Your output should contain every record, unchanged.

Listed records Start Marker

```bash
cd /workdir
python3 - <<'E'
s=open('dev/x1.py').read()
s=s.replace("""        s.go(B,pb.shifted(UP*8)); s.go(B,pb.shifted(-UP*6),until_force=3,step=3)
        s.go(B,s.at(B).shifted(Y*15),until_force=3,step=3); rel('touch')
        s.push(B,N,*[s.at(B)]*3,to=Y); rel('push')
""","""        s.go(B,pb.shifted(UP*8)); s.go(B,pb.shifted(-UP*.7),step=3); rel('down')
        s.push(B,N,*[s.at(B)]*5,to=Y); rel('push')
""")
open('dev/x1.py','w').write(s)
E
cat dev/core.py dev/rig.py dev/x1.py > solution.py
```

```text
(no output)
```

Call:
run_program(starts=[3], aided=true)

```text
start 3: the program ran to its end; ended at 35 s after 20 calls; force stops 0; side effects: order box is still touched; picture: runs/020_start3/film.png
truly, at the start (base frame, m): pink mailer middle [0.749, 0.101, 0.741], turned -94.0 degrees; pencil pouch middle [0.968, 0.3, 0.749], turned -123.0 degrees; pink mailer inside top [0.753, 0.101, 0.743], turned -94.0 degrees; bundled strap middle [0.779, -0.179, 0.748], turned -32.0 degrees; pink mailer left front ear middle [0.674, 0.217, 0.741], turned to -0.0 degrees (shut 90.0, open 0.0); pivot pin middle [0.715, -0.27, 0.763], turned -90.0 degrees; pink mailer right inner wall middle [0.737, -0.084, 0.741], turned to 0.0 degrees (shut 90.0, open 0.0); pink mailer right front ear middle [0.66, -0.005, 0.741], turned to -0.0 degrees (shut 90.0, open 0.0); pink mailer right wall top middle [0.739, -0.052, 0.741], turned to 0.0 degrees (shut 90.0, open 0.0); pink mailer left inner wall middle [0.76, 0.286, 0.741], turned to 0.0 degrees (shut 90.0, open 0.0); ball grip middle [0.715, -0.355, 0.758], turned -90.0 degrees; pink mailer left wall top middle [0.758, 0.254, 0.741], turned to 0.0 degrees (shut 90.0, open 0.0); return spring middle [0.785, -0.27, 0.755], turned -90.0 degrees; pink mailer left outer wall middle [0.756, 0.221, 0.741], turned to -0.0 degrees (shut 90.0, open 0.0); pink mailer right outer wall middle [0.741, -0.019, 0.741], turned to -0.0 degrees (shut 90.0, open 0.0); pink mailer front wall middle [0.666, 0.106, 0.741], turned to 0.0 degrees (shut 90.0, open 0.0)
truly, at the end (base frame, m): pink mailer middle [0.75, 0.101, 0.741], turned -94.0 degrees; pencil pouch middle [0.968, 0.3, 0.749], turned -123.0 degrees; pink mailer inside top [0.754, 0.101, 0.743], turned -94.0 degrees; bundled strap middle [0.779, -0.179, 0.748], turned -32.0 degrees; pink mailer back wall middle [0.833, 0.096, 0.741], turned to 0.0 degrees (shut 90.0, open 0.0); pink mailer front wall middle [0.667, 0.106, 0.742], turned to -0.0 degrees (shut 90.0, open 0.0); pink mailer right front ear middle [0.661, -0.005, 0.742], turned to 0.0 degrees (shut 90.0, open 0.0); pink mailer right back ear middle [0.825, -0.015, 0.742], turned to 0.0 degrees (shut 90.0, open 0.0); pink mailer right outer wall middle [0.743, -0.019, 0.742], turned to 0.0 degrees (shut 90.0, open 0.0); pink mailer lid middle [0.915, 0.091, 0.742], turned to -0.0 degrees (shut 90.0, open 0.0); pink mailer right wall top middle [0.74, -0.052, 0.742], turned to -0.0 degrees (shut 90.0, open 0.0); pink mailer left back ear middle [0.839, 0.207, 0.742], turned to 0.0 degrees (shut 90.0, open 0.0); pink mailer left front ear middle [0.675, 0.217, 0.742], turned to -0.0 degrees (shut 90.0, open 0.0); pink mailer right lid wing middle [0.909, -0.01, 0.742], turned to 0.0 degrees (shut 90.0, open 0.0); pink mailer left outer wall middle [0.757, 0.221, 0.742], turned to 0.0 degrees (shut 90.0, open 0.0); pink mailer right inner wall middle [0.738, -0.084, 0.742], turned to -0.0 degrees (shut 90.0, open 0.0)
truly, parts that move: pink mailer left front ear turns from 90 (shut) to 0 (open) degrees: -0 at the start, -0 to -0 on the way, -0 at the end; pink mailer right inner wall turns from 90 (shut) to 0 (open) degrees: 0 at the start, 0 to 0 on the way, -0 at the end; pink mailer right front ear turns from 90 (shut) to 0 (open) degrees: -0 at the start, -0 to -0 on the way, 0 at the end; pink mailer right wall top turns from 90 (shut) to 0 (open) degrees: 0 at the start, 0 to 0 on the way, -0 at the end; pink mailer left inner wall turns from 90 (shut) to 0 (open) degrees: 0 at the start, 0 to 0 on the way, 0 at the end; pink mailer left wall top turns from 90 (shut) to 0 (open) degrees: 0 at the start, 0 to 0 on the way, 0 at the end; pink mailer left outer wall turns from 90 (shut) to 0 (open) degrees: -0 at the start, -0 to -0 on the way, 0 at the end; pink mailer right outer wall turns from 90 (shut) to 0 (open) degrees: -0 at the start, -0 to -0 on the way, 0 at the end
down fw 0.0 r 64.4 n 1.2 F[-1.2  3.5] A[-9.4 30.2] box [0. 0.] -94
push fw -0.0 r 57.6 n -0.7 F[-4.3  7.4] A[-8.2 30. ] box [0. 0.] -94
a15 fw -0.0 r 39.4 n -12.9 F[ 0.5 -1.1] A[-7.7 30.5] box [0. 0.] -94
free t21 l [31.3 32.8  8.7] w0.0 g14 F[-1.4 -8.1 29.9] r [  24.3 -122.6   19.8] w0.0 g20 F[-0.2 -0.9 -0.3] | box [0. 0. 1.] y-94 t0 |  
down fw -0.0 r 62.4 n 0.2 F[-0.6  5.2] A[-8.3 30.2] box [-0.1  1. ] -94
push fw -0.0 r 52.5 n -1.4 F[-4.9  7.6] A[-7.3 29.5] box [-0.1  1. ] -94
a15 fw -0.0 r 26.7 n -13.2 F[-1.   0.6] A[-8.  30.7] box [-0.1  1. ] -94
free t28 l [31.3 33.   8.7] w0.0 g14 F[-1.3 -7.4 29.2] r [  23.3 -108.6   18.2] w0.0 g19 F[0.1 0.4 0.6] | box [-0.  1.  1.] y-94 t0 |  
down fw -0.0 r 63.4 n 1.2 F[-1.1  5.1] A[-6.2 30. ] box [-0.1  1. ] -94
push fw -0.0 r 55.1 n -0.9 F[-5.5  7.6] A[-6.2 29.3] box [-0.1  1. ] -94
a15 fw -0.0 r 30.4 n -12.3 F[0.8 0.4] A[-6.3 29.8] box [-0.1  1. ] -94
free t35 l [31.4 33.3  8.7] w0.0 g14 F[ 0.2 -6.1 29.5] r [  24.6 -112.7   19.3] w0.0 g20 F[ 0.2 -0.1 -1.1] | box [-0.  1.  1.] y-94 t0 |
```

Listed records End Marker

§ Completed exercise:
```bash
cd /workdir
python3 - <<'E'
s=open('dev/x1.py').read()
s=s.replace("""        s.go(B,pb.shifted(UP*8)); s.go(B,pb.shifted(-UP*6),until_force=3,step=3)
        s.go(B,s.at(B).shifted(Y*15),until_force=3,step=3); rel('touch')
        s.push(B,N,*[s.at(B)]*3,to=Y); rel('push')
""","""        s.go(B,pb.shifted(UP*8)); s.go(B,pb.shifted(-UP*.7),step=3); rel('down')
        s.push(B,N,*[s.at(B)]*5,to=Y); rel('push')
""")
open('dev/x1.py','w').write(s)
E
cat dev/core.py dev/rig.py dev/x1.py > solution.py
```

```text
(no output)
```

Call:
run_program(starts=[3], aided=true)

```text
start 3: the program ran to its end; ended at 35 s after 20 calls; force stops 0; side effects: order box is still touched; picture: runs/020_start3/film.png
truly, at the start (base frame, m): pink mailer middle [0.749, 0.101, 0.741], turned -94.0 degrees; pencil pouch middle [0.968, 0.3, 0.749], turned -123.0 degrees; pink mailer inside top [0.753, 0.101, 0.743], turned -94.0 degrees; bundled strap middle [0.779, -0.179, 0.748], turned -32.0 degrees; pink mailer left front ear middle [0.674, 0.217, 0.741], turned to -0.0 degrees (shut 90.0, open 0.0); pivot pin middle [0.715, -0.27, 0.763], turned -90.0 degrees; pink mailer right inner wall middle [0.737, -0.084, 0.741], turned to 0.0 degrees (shut 90.0, open 0.0); pink mailer right front ear middle [0.66, -0.005, 0.741], turned to -0.0 degrees (shut 90.0, open 0.0); pink mailer right wall top middle [0.739, -0.052, 0.741], turned to 0.0 degrees (shut 90.0, open 0.0); pink mailer left inner wall middle [0.76, 0.286, 0.741], turned to 0.0 degrees (shut 90.0, open 0.0); ball grip middle [0.715, -0.355, 0.758], turned -90.0 degrees; pink mailer left wall top middle [0.758, 0.254, 0.741], turned to 0.0 degrees (shut 90.0, open 0.0); return spring middle [0.785, -0.27, 0.755], turned -90.0 degrees; pink mailer left outer wall middle [0.756, 0.221, 0.741], turned to -0.0 degrees (shut 90.0, open 0.0); pink mailer right outer wall middle [0.741, -0.019, 0.741], turned to -0.0 degrees (shut 90.0, open 0.0); pink mailer front wall middle [0.666, 0.106, 0.741], turned to 0.0 degrees (shut 90.0, open 0.0)
truly, at the end (base frame, m): pink mailer middle [0.75, 0.101, 0.741], turned -94.0 degrees; pencil pouch middle [0.968, 0.3, 0.749], turned -123.0 degrees; pink mailer inside top [0.754, 0.101, 0.743], turned -94.0 degrees; bundled strap middle [0.779, -0.179, 0.748], turned -32.0 degrees; pink mailer back wall middle [0.833, 0.096, 0.741], turned to 0.0 degrees (shut 90.0, open 0.0); pink mailer front wall middle [0.667, 0.106, 0.742], turned to -0.0 degrees (shut 90.0, open 0.0); pink mailer right front ear middle [0.661, -0.005, 0.742], turned to 0.0 degrees (shut 90.0, open 0.0); pink mailer right back ear middle [0.825, -0.015, 0.742], turned to 0.0 degrees (shut 90.0, open 0.0); pink mailer right outer wall middle [0.743, -0.019, 0.742], turned to 0.0 degrees (shut 90.0, open 0.0); pink mailer lid middle [0.915, 0.091, 0.742], turned to -0.0 degrees (shut 90.0, open 0.0); pink mailer right wall top middle [0.74, -0.052, 0.742], turned to -0.0 degrees (shut 90.0, open 0.0); pink mailer left back ear middle [0.839, 0.207, 0.742], turned to 0.0 degrees (shut 90.0, open 0.0); pink mailer left front ear middle [0.675, 0.217, 0.742], turned to -0.0 degrees (shut 90.0, open 0.0); pink mailer right lid wing middle [0.909, -0.01, 0.742], turned to 0.0 degrees (shut 90.0, open 0.0); pink mailer left outer wall middle [0.757, 0.221, 0.742], turned to 0.0 degrees (shut 90.0, open 0.0); pink mailer right inner wall middle [0.738, -0.084, 0.742], turned to -0.0 degrees (shut 90.0, open 0.0)
truly, parts that move: pink mailer left front ear turns from 90 (shut) to 0 (open) degrees: -0 at the start, -0 to -0 on the way, -0 at the end; pink mailer right inner wall turns from 90 (shut) to 0 (open) degrees: 0 at the start, 0 to 0 on the way, -0 at the end; pink mailer right front ear turns from 90 (shut) to 0 (open) degrees: -0 at the start, -0 to -0 on the way, 0 at the end; pink mailer right wall top turns from 90 (shut) to 0 (open) degrees: 0 at the start, 0 to 0 on the way, -0 at the end; pink mailer left inner wall turns from 90 (shut) to 0 (open) degrees: 0 at the start, 0 to 0 on the way, 0 at the end; pink mailer left wall top turns from 90 (shut) to 0 (open) degrees: 0 at the start, 0 to 0 on the way, 0 at the end; pink mailer left outer wall turns from 90 (shut) to 0 (open) degrees: -0 at the start, -0 to -0 on the way, 0 at the end; pink mailer right outer wall turns from 90 (shut) to 0 (open) degrees: -0 at the start, -0 to -0 on the way, 0 at the end
down fw 0.0 r 64.4 n 1.2 F[-1.2  3.5] A[-9.4 30.2] box [0. 0.] -94
push fw -0.0 r 57.6 n -0.7 F[-4.3  7.4] A[-8.2 30. ] box [0. 0.] -94
a15 fw -0.0 r 39.4 n -12.9 F[ 0.5 -1.1] A[-7.7 30.5] box [0. 0.] -94
free t21 l [31.3 32.8  8.7] w0.0 g14 F[-1.4 -8.1 29.9] r [  24.3 -122.6   19.8] w0.0 g20 F[-0.2 -0.9 -0.3] | box [0. 0. 1.] y-94 t0 |  
down fw -0.0 r 62.4 n 0.2 F[-0.6  5.2] A[-8.3 30.2] box [-0.1  1. ] -94
push fw -0.0 r 52.5 n -1.4 F[-4.9  7.6] A[-7.3 29.5] box [-0.1  1. ] -94
a15 fw -0.0 r 26.7 n -13.2 F[-1.   0.6] A[-8.  30.7] box [-0.1  1. ] -94
free t28 l [31.3 33.   8.7] w0.0 g14 F[-1.3 -7.4 29.2] r [  23.3 -108.6   18.2] w0.0 g19 F[0.1 0.4 0.6] | box [-0.  1.  1.] y-94 t0 |  
down fw -0.0 r 63.4 n 1.2 F[-1.1  5.1] A[-6.2 30. ] box [-0.1  1. ] -94
push fw -0.0 r 55.1 n -0.9 F[-5.5  7.6] A[-6.2 29.3] box [-0.1  1. ] -94
a15 fw -0.0 r 30.4 n -12.3 F[0.8 0.4] A[-6.3 29.8] box [-0.1  1. ] -94
free t35 l [31.4 33.3  8.7] w0.0 g14 F[ 0.2 -6.1 29.5] r [  24.6 -112.7   19.3] w0.0 g20 F[ 0.2 -0.1 -1.1] | box [-0.  1.  1.] y-94 t0 |
```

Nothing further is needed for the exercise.